The classmates at your reunion got older, that’s for sure. Some have gotten a little wider, a bit grayer, too, and more lined than they were decades ago.

What’s funny, though, is that while you were reminiscing with these former-classmates-cum-friends, you didn’t notice gray hair. You didn’t see extra pounds or new wrinkles. You only saw children, the way they were in school.

Author Jonathan Kozol had children in his mind’s eye as he reconnected with interview subjects from 25 years ago. They were so little then–but in the new book “Fire in the Ashes” (c.2012, Crown Books, $27.00 / $32.00 Canada, 355 pages, includes index), you’ll meet the adults he found.

For the average New Yorker, the winter of 1985 was brutal. Temps stayed low, snow rose high, and winds were relentless.

For the poor and homeless staying at the Martinique Hotel in the shadow of Macy’s department store, though, winter was particularly challenging: heat was iffy at the Martinique, and busted windows often went unfixed.

Though he had worked on behalf of the poor in years past, Kozol said, “I had never seen destitution like this in America before.” Nearly every child he met that winter was hungry.

For two years, Kozol visited the Martinique, until the city relocated the hotel’s residents to housing units in The Bronx. Undaunted, he followed the families across the river.  He still follows some of them.

Since the release of the books that resulted from those interviews, Kozol says that his readers have wondered about the people–particularly the children–he wrote about so many years ago.

In this book, he tells us.

With assistance from the priest at the local church (“an extraordinary woman”), Kozol watched one family escape the city, though they couldn’t escape the crime. He watched a family fracture due to a mother’s death and a son’s drugs, while another family fractured because of immigration laws. He comforted a friend dying of AIDS, helped two children get out of the ‘hood and into boarding schools, and he served as godfather for another boy, folding into family after family . . . .

School started recently and the children in your neighborhood returned there with bright clothes and brighter smiles.

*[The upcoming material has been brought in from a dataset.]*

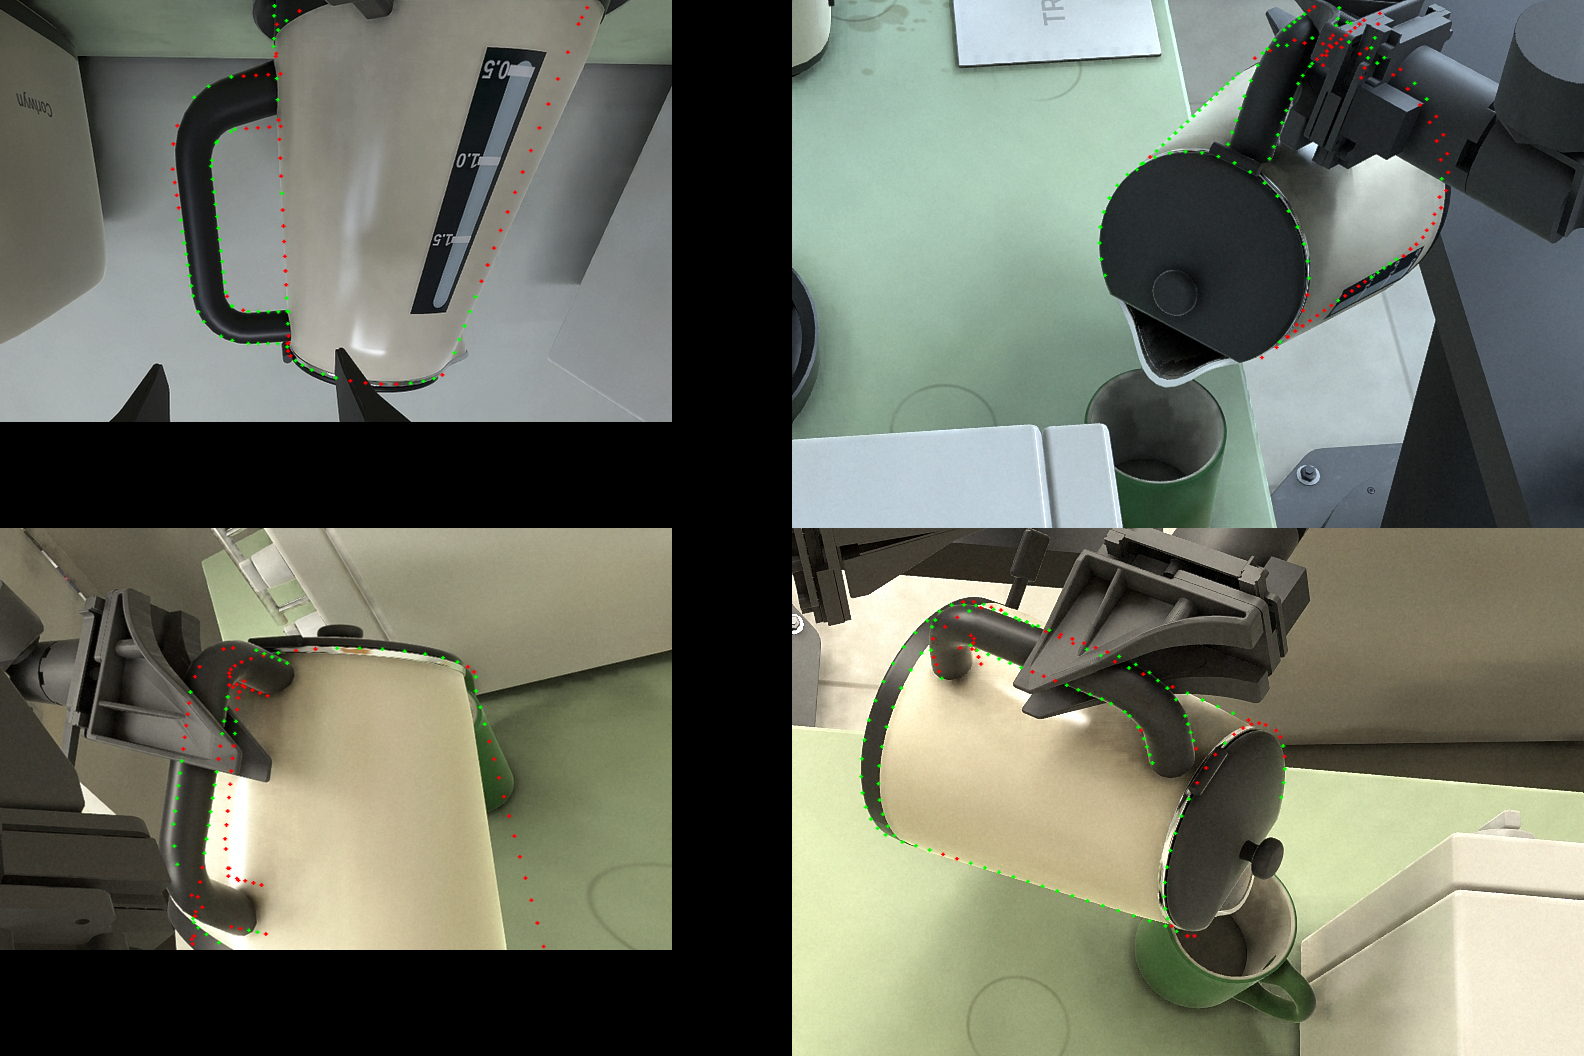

But for some kids, the education system has failed and author Jonathan Kozol tackles that subject, among others, in his book.

Opening with a story of triumph that turns tragic, Kozol grabs his readers by the collars and forces us to see that which we’d rather ignore: drug abuse as a normal part of life, murder too-common, lackadaisical schools, lack of food, lack of appropriate clothing, lack of safety.

We can’t look away, nor do we want to: Kozol then tells of the tragic-turned-triumphant, children that adapted, adults who moved mountains to help, academies that opened their doors, and donors–like his readers–who’ve opened their hearts.

So check your wallet. Check your soul. Then check out this magnificent book, because I think you’ll like it. For anyone who cares about his fellow human, “Fire in the Ashes” burns bright.